One of the most important and helpful criteria in reaching a rheumatoid arthritis diagnosis is the blood test to identify a specific set of antibodies that are known triggers of rheumatoid arthritis symptoms. There are multiple blood tests that can be performed in the diagnosis process. These tests include:

  • Rheumatoid factor
  • Cyclic Citrullinated Peptide (CCP)
  • Erythrocyte Sedimentation Rate (ESR) and C-Reactive Protein (CRP)

Rheumatoid Factor

Rheumatoid factor is a type of antibody found in the majority of rheumatoid arthritis patients. If a patient tests positive for rheumatoid factor it helps to reach a diagnosis, but its presence doesn’t confirm it.

Many patients with other autoimmune disorders and inflammatory conditions test positive for rheumatoid factor but don’t have rheumatoid arthritis.


Because rheumatoid factor isn’t a guarantee of developing rheumatoid arthritis, doctors now test for the presence of another antibody, anti-CCP. If a patient tests positive for anti-CCP this is a strong indicator of rheumatoid arthritis. However, the anti-CCP antibodies can exist in a person’s system long before they ever exhibit symptoms of rheumatoid arthritis.


ESR and CRP are tests that doctors use to measure the level of inflammation in a patient’s joints. If a person indicates a certain level of inflammation and exhibits symptoms of rheumatoid arthritis, this becomes another very strong indicator of a possible rheumatoid arthritis diagnosis.

Imaging Scans

When a patient has strong and clear symptoms of rheumatoid arthritis, a doctor may also order a series of imaging scans. These include x-rays, MRI’s, and possibly ultrasounds. In these imaging scans, doctors look for signs of joint damage. Bone and cartilage erosion as well as narrowing joint spaces can be signs of rheumatoid arthritis patterns.

Reaching a Rheumatoid Arthritis Diagnosis

Once all of these steps have been conducted, doctors will look at everything and reach a conclusion based on overall results.
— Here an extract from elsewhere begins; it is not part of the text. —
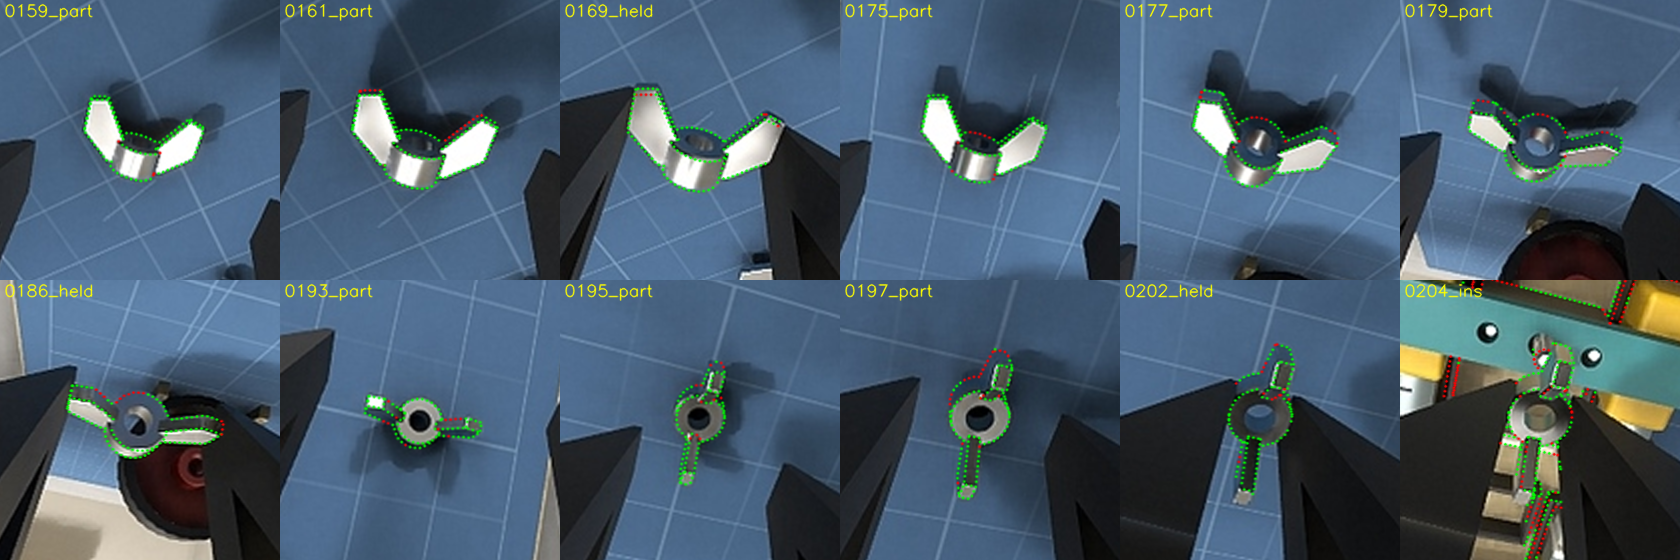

Some doctors take a more symptom-based approach to diagnosing rheumatoid arthritis while others use blood tests and medical history to confirm a rheumatoid arthritis diagnosis.

This is why it’s possible to be diagnosed with rheumatoid arthritis but not test positive for antibodies or have a medical history of rheumatoid arthritis in your family. If the symptoms themselves are consistent with rheumatoid arthritis, then it can still be diagnosed.

In this case, there are generally two classifications of rheumatoid arthritis. However, the main criteria for diagnosing rheumatoid arthritis must include the persistent demonstration of symptoms for greater than six weeks, symmetrical symptoms, as well as multiple joints affected including fingers and hands.

Classifying Rheumatoid Arthritis Diagnoses

If a patient displays all the symptoms of rheumatoid arthritis and tests positive for antibodies then they can be diagnosed with seropositive rheumatoid arthritis.

However, if a patient displays all the symptoms of rheumatoid arthritis, but doesn’t test positive for antibodies, the doctors can make a seronegative rheumatoid arthritis diagnosis.

Read more about the types of rheumatoid arthritis here.

Other Factors

Rheumatoid arthritis symptoms can be mistaken for other conditions. Doctors work to rule out the potential of other illnesses when they are first alerted to possible signs of rheumatoid arthritis. Once these conditions have been ruled out, it makes it clearer to reach a rheumatoid arthritis diagnosis. Some of these conditions include:

  • Several other forms of arthritis including osteoarthritis
  • Lupus
  • Lyme disease
  • Gout
  • Fibromyalgia
  • Still’s disease

Due to the ambiguous nature of many rheumatoid arthritis diagnoses, researchers are continually looking for links and similarities between disease symptoms and patients’ genetics and medical histories. While diagnosing rheumatoid arthritis is difficult and can be complicated, the most important thing is to detect symptoms early and begin treatment as soon as possible.